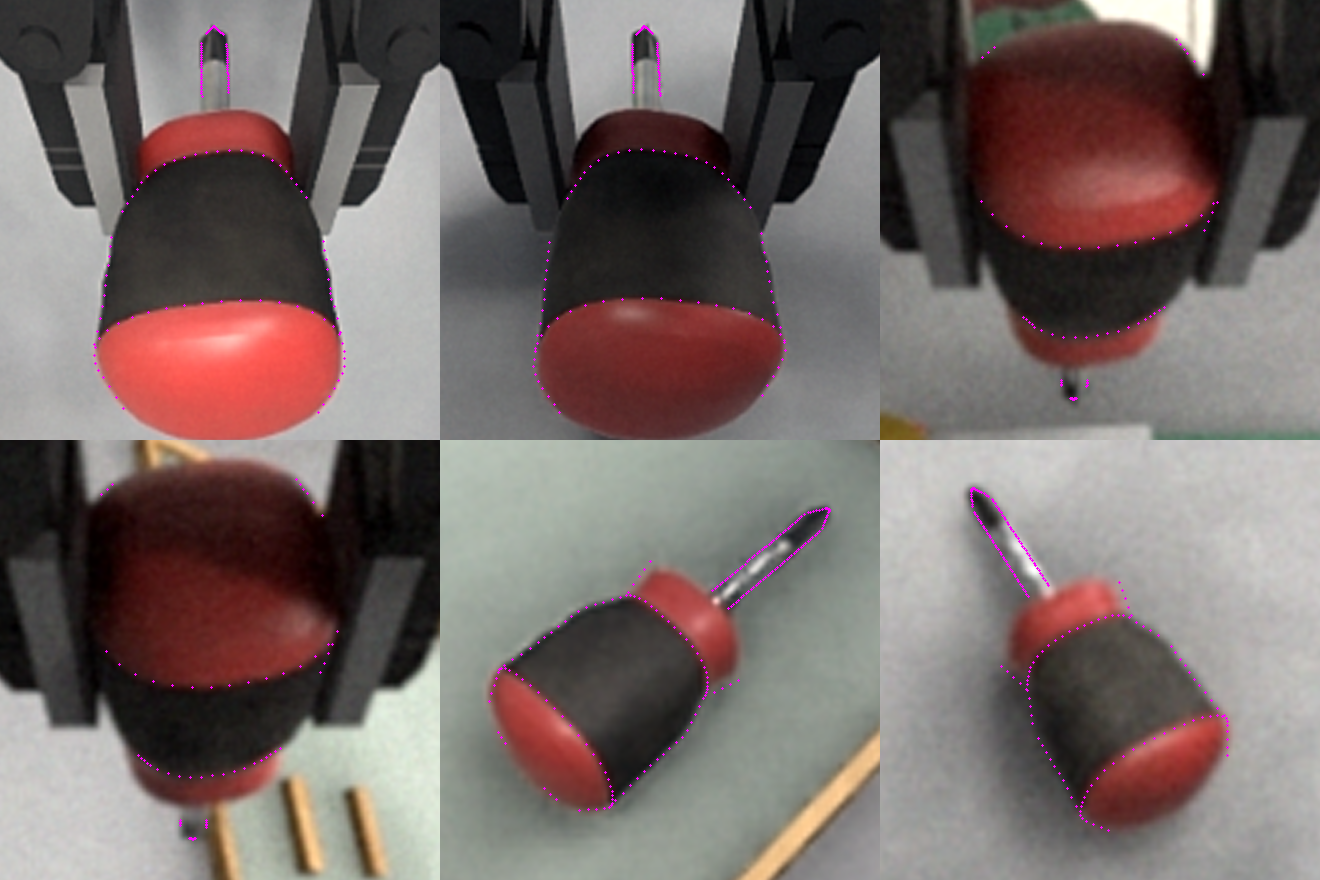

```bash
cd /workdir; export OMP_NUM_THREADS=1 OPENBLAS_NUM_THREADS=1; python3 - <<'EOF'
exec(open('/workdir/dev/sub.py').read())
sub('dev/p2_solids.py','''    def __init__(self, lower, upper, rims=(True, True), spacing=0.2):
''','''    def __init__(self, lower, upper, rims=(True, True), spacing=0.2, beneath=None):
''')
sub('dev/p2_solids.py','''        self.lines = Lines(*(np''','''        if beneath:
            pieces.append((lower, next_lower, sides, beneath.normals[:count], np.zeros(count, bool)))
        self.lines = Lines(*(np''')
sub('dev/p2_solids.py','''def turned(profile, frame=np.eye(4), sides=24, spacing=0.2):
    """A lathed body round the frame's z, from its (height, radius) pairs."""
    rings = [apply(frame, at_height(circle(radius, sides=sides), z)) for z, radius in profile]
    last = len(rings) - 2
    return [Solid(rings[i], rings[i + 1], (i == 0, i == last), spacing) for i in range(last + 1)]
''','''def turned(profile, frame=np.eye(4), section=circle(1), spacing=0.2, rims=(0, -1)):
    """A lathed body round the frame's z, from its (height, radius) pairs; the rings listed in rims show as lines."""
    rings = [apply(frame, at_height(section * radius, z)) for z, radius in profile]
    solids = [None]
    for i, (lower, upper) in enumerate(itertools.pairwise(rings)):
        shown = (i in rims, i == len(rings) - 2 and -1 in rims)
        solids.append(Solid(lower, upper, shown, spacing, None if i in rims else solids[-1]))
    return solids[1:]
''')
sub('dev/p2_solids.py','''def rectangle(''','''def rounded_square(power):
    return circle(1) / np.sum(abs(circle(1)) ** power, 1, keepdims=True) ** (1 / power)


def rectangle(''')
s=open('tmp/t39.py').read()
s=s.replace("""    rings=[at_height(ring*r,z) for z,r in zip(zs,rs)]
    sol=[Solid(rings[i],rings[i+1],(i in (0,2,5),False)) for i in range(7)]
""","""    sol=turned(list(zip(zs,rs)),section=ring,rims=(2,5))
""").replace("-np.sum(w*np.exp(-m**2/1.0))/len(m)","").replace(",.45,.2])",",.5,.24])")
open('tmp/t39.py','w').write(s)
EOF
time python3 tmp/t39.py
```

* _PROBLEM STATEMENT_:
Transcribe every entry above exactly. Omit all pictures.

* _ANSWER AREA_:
```bash
cd /workdir; export OMP_NUM_THREADS=1 OPENBLAS_NUM_THREADS=1; python3 - <<'EOF'
exec(open('/workdir/dev/sub.py').read())
sub('dev/p2_solids.py','''    def __init__(self, lower, upper, rims=(True, True), spacing=0.2):
''','''    def __init__(self, lower, upper, rims=(True, True), spacing=0.2, beneath=None):
''')
sub('dev/p2_solids.py','''        self.lines = Lines(*(np''','''        if beneath:
            pieces.append((lower, next_lower, sides, beneath.normals[:count], np.zeros(count, bool)))
        self.lines = Lines(*(np''')
sub('dev/p2_solids.py','''def turned(profile, frame=np.eye(4), sides=24, spacing=0.2):
    """A lathed body round the frame's z, from its (height, radius) pairs."""
    rings = [apply(frame, at_height(circle(radius, sides=sides), z)) for z, radius in profile]
    last = len(rings) - 2
    return [Solid(rings[i], rings[i + 1], (i == 0, i == last), spacing) for i in range(last + 1)]
''','''def turned(profile, frame=np.eye(4), section=circle(1), spacing=0.2, rims=(0, -1)):
    """A lathed body round the frame's z, from its (height, radius) pairs; the rings listed in rims show as lines."""
    rings = [apply(frame, at_height(section * radius, z)) for z, radius in profile]
    solids = [None]
    for i, (lower, upper) in enumerate(itertools.pairwise(rings)):
        shown = (i in rims, i == len(rings) - 2 and -1 in rims)
        solids.append(Solid(lower, upper, shown, spacing, None if i in rims else solids[-1]))
    return solids[1:]
''')
sub('dev/p2_solids.py','''def rectangle(''','''def rounded_square(power):
    return circle(1) / np.sum(abs(circle(1)) ** power, 1, keepdims=True) ** (1 / power)


def rectangle(''')
s=open('tmp/t39.py').read()
s=s.replace("""    rings=[at_height(ring*r,z) for z,r in zip(zs,rs)]
    sol=[Solid(rings[i],rings[i+1],(i in (0,2,5),False)) for i in range(7)]
""","""    sol=turned(list(zip(zs,rs)),section=ring,rims=(2,5))
""").replace("-np.sum(w*np.exp(-m**2/1.0))/len(m)","").replace(",.45,.2])",",.5,.24])")
open('tmp/t39.py','w').write(s)
EOF
time python3 tmp/t39.py
```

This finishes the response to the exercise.